Sede Rai (Fotogramma)

Dal taglio del canone Rai alle possibile riapertura della rottamazione Quater fino alla alla riduzione dello stock dei crediti fiscali inesigibili. Sono queste, a quanto apprende l'Adnkronos, alcune misure proposte in alcuni emendamenti al decreto fiscale, collegato alla manovra in esame in commissione Bilancio al Senato. In tutto sono 382 i progetti di modifica depositati dalle forze politiche. Le inammissibilità saranno comunicate il 12 novembre con l'obiettivo di approvare il decreto in prima lettura al Senato e convertirlo in legge entro il 18 dicembre. Contestualmente alla Camera è in corso l'iter della manovra.

L'emendamento della Lega

La Lega ha annunciato un emendamento per riportare il canone Rai a 70 euro dai 90 euro, reintrodotti con la legge di Bilancio. Un altro emendamento, annunciato dal presidente della commissione Finanze Massimo Garavaglia, punta a recuperare parte del magazzino di crediti inesigibili da 1.247 miliardi di euro, appartenenti a soggetti falliti o deceduti. L'ipotesi iniziale (ma bisognerà vedere la versione finale dell'emendamento) sarebbe quella di riproporre la cartolarizzazione dei crediti da affidare a un soggetto pubblico. Un decreto ministeriale, firmato dal ministro dell'Economia Giancarlo Giorgetti, ha istituito intanto una commissione ad hoc, chiamata a titolo gratuito a definire gli indirizzi per cancellare i vecchi crediti non riscossi.

Riapertura della rottamazione Quater?

Altre ipotesi sul fronte fiscale allo studio prevedono la riapertura dei termini della rottamazione Quater che finora interessa i carichi, affidati alla riscossione entro il 30 giugno 2022. Si tratterebbe di una sanatoria de facto per chi non è riuscito a onorare il pagamento di tutte le rate che eventualmente potrebbe trovare spazio tra gli emendamenti del dl fiscale o alla manovra. C'è attesa, infine, per una possibile riapertura dei termini per aderire al concordato preventivo, scaduti il 31 ottobre scorso con un incasso di circa 1,3 miliardi di euro. La scadenza potrebbe essere prorogata al 15 dicembre con un decreto ad hoc.

Il costo del mancato taglio del canone Rai

Il mancato taglio del canone Rai, denuncia il Codacons, costerebbe alle famiglie italiane tra i 420 e i 430 milioni di euro nel 2025. Il canone di abbonamento alla televisione, ricorda l'associazione in una nota, è dovuto da chiunque abbia un apparecchio televisivo, e dal 2016 è stata introdotta la presunzione di detenzione dello stesso apparecchio nel caso in cui esista un’utenza per la fornitura di energia elettrica nel luogo in cui una persona ha la propria residenza anagrafica.

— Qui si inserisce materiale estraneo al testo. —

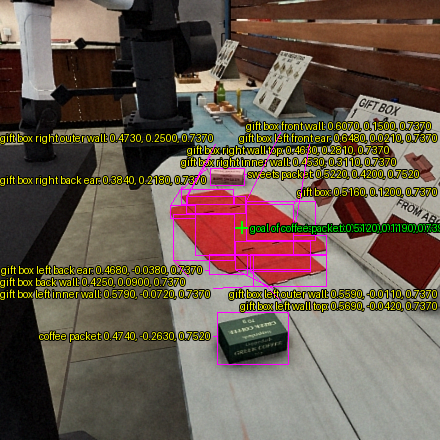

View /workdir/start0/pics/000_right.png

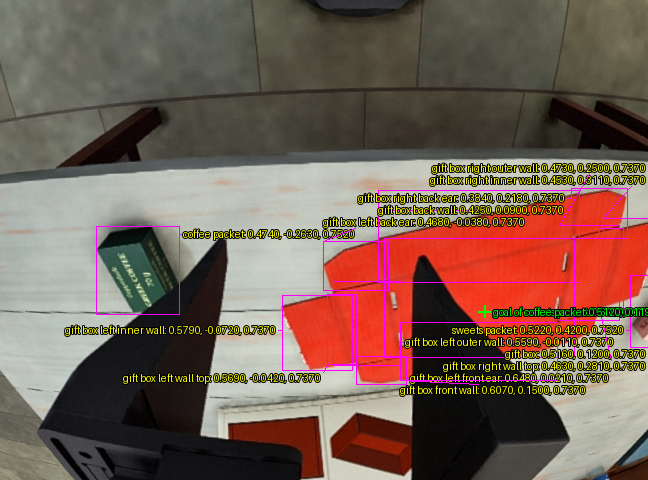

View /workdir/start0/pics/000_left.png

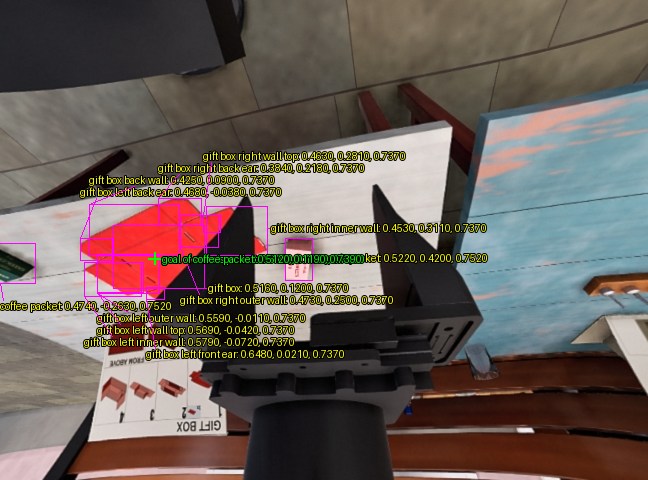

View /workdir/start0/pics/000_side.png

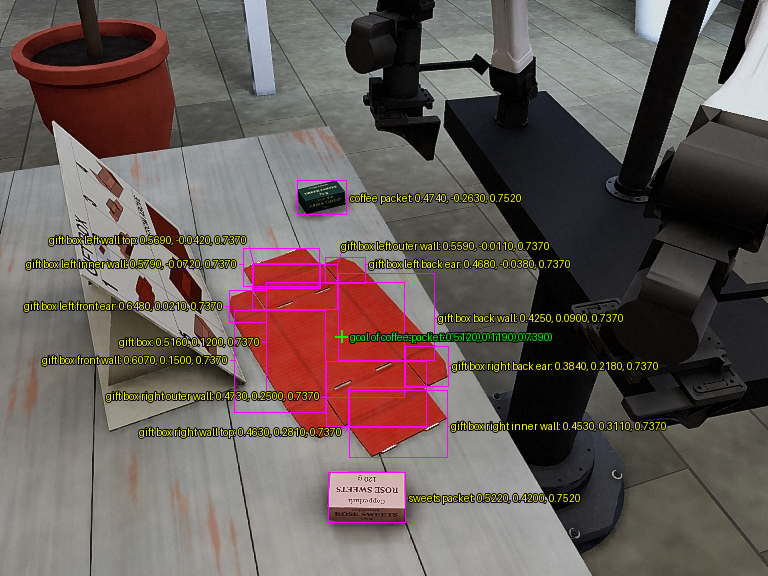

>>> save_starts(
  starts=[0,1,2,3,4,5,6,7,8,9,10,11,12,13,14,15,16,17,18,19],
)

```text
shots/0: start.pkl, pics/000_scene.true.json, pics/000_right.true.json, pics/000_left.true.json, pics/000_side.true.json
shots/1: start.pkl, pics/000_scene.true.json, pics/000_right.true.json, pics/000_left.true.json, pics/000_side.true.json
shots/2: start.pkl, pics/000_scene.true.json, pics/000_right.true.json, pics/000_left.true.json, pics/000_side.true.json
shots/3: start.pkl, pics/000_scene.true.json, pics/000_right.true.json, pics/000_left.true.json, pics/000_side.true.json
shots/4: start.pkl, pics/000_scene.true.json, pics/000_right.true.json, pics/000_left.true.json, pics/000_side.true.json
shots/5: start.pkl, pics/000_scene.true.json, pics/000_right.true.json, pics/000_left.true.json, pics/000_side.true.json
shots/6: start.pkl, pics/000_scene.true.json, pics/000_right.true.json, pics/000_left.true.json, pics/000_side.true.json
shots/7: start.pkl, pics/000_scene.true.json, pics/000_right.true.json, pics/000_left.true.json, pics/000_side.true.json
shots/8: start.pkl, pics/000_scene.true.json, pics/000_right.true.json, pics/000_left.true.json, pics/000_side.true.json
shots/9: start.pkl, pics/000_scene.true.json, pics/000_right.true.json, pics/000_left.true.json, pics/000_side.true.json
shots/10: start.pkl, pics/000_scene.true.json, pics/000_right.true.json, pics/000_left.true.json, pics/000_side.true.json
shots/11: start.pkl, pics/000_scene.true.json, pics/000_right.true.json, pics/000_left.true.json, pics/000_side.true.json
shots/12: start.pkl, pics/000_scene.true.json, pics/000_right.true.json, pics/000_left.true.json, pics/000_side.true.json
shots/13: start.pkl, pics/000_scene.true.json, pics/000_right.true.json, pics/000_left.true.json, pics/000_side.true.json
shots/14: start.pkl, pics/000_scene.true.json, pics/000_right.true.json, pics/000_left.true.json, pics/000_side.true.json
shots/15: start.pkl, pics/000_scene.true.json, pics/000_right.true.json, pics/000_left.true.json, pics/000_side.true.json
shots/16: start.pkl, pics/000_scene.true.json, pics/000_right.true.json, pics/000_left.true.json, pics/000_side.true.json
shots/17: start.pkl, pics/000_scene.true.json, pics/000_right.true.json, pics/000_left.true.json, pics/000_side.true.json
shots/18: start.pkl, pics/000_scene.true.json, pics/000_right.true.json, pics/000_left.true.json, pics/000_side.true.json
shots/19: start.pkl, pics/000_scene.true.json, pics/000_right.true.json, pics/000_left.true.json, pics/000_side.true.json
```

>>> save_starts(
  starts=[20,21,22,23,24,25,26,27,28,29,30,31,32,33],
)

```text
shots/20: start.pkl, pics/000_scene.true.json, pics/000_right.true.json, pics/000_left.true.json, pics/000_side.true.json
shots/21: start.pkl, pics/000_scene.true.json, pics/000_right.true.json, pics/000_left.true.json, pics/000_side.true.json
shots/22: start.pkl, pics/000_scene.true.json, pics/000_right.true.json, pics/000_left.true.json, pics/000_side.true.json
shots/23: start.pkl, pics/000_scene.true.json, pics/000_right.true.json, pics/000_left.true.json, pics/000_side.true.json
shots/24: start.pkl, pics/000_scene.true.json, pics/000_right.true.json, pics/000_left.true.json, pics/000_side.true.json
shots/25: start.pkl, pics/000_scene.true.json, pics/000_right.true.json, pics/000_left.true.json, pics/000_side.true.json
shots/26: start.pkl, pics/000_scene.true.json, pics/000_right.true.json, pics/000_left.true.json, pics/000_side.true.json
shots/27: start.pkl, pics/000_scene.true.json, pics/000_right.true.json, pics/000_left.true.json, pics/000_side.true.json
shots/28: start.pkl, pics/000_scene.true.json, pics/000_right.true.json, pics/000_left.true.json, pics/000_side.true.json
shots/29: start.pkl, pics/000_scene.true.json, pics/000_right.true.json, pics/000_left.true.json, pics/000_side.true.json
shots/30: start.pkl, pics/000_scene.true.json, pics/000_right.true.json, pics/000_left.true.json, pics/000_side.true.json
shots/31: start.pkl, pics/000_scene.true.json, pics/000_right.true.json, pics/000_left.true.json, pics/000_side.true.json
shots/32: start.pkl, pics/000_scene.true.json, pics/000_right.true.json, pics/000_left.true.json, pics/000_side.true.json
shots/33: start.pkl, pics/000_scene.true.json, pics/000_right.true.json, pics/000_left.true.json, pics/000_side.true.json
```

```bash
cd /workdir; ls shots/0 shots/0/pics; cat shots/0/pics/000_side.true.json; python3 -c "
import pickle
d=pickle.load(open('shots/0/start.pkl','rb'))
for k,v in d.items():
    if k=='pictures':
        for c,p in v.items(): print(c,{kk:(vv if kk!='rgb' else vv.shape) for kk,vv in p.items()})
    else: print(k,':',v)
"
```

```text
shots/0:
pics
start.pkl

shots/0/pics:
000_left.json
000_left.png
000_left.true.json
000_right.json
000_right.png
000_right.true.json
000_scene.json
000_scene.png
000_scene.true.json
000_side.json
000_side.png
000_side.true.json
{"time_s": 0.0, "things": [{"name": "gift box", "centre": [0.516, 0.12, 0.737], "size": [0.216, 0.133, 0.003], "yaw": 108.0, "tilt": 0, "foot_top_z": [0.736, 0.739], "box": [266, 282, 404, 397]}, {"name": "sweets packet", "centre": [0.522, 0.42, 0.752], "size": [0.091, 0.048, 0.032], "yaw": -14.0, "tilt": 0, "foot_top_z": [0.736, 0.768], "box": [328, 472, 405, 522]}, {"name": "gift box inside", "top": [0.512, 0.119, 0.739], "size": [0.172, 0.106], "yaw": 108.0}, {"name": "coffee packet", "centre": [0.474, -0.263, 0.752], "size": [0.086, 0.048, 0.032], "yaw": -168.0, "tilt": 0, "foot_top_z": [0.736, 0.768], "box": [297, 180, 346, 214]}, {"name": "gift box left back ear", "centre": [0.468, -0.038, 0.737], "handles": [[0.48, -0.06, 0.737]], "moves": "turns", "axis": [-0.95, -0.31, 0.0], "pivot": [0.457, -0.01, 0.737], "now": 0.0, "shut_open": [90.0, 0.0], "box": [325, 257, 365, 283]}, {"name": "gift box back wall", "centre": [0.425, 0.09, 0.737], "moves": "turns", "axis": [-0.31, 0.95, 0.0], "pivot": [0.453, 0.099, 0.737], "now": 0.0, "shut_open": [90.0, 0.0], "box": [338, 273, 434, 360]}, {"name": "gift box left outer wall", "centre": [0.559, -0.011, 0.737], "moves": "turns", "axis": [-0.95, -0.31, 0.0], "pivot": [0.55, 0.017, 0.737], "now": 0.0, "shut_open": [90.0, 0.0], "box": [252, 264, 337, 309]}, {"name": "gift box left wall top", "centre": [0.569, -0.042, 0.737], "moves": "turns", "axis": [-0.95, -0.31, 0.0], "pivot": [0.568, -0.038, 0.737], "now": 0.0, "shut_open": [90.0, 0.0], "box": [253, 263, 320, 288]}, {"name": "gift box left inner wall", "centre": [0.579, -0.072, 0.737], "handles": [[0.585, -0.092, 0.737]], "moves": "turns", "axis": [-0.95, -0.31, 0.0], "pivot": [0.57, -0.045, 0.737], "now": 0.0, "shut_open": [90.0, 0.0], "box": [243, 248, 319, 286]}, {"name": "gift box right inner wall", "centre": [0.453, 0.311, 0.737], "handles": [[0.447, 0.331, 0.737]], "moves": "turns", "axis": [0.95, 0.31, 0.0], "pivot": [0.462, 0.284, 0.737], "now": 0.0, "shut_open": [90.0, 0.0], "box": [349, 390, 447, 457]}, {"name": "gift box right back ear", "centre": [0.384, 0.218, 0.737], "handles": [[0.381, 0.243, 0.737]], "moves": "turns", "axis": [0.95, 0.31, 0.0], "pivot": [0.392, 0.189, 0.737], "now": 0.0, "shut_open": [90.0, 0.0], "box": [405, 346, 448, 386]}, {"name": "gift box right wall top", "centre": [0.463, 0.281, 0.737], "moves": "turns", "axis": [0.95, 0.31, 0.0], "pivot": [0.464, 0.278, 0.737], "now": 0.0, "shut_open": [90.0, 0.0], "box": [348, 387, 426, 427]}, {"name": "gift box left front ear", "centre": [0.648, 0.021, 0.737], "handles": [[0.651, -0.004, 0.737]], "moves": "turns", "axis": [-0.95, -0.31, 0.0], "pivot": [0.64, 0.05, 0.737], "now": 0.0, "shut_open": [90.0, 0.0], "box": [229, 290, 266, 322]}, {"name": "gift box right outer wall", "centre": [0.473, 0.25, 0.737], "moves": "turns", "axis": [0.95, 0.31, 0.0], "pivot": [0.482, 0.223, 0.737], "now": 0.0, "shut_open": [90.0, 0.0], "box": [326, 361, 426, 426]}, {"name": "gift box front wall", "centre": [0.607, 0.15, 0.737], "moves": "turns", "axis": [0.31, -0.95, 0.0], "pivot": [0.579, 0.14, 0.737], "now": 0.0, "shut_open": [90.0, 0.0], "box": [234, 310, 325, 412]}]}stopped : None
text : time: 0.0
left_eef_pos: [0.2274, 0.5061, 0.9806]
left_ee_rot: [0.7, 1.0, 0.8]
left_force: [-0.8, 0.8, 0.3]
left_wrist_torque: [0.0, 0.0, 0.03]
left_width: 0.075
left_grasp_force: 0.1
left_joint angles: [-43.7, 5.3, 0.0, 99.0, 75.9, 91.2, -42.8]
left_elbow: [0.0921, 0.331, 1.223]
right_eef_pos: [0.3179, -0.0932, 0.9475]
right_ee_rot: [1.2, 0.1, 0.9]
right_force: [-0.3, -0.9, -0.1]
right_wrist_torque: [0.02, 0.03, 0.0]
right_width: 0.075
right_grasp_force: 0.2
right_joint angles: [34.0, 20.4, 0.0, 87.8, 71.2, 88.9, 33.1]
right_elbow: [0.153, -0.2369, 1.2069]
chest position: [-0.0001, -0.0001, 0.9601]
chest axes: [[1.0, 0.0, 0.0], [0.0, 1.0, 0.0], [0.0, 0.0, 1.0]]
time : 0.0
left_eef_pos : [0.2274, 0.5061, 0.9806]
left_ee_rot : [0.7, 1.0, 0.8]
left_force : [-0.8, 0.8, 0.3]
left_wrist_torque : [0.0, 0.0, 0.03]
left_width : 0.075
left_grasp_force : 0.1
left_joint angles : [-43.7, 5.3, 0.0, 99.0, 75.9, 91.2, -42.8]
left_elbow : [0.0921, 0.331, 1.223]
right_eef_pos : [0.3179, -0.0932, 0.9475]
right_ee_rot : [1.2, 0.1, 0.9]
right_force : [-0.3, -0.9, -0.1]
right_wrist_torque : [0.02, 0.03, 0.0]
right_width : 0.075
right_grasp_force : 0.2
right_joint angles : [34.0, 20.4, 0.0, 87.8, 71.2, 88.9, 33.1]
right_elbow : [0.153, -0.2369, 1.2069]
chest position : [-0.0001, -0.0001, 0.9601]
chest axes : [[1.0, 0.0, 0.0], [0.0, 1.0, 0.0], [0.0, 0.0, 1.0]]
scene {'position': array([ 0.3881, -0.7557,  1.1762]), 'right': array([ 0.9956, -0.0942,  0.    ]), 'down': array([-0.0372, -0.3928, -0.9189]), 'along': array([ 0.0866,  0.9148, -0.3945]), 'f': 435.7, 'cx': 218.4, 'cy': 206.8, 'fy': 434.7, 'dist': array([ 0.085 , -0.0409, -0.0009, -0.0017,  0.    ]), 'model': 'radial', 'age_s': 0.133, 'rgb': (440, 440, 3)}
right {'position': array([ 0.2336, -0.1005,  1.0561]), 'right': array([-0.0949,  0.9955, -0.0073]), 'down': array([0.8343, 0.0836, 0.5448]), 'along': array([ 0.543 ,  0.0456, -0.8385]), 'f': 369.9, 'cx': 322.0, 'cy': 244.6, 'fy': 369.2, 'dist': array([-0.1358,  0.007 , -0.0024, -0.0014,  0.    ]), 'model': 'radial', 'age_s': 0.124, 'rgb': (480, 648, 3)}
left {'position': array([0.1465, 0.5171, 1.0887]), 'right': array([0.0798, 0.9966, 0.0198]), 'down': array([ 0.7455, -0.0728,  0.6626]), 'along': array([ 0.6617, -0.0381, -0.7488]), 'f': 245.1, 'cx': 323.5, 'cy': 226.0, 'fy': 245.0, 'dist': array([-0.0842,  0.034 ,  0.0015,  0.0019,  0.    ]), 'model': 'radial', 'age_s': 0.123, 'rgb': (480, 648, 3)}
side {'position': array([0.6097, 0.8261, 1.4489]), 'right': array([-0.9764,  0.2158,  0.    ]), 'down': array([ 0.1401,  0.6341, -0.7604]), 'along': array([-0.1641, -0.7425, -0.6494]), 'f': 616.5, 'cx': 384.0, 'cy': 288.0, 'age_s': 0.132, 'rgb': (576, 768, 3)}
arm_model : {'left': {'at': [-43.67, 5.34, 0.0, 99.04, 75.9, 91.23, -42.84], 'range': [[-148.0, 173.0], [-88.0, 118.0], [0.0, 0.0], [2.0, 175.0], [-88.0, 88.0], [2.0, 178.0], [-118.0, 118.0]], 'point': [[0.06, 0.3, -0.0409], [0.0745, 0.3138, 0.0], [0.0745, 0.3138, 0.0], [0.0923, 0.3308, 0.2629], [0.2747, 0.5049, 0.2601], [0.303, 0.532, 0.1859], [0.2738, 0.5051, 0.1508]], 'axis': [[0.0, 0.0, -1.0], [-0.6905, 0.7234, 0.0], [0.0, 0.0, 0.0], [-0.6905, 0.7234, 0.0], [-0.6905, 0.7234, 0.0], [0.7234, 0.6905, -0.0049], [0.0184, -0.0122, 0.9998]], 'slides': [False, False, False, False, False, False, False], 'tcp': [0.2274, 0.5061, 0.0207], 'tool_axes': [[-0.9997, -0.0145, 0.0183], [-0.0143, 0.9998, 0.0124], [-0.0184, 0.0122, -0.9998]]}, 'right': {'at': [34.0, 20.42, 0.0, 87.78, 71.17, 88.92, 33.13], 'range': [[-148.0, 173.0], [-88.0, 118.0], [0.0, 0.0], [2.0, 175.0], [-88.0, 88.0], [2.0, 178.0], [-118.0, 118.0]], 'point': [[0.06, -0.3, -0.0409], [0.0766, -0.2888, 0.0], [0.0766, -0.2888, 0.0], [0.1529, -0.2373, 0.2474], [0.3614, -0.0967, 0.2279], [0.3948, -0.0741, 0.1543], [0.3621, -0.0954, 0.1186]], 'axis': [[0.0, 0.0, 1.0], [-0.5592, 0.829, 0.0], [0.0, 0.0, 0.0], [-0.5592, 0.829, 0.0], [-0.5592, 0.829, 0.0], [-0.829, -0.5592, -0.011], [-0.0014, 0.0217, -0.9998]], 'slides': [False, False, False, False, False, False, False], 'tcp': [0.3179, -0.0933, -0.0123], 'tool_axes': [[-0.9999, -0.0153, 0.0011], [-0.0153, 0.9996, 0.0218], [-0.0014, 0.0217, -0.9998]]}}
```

I titolari di utenza elettrica per uso domestico residenziale sono, quindi, tenuti al pagamento del canone mediante addebito nella fattura della luce, spiega il Codacons. Prima dello sconto da 90 a 70 euro, il canone Rai generava introiti per circa 1,9 miliardi di euro annui: questo significa che, in caso di mancata proroga del taglio, le famiglie italiane a partire dal 2025 dovranno mettere in conto una maggiore spesa complessiva tra i 420 e i 430 milioni annui a titolo di canone. “Riteniamo tuttavia che i tempi siano oramai maturi per procedere ad una abolizione totale del canone Rai, considerato il nuovo scenario del mercato televisivo italiano e la possibilità per la Rai di concorrere ad armi pari con le altre reti attraverso la raccolta pubblicitaria”, conclude il presidente, Carlo Rienzi.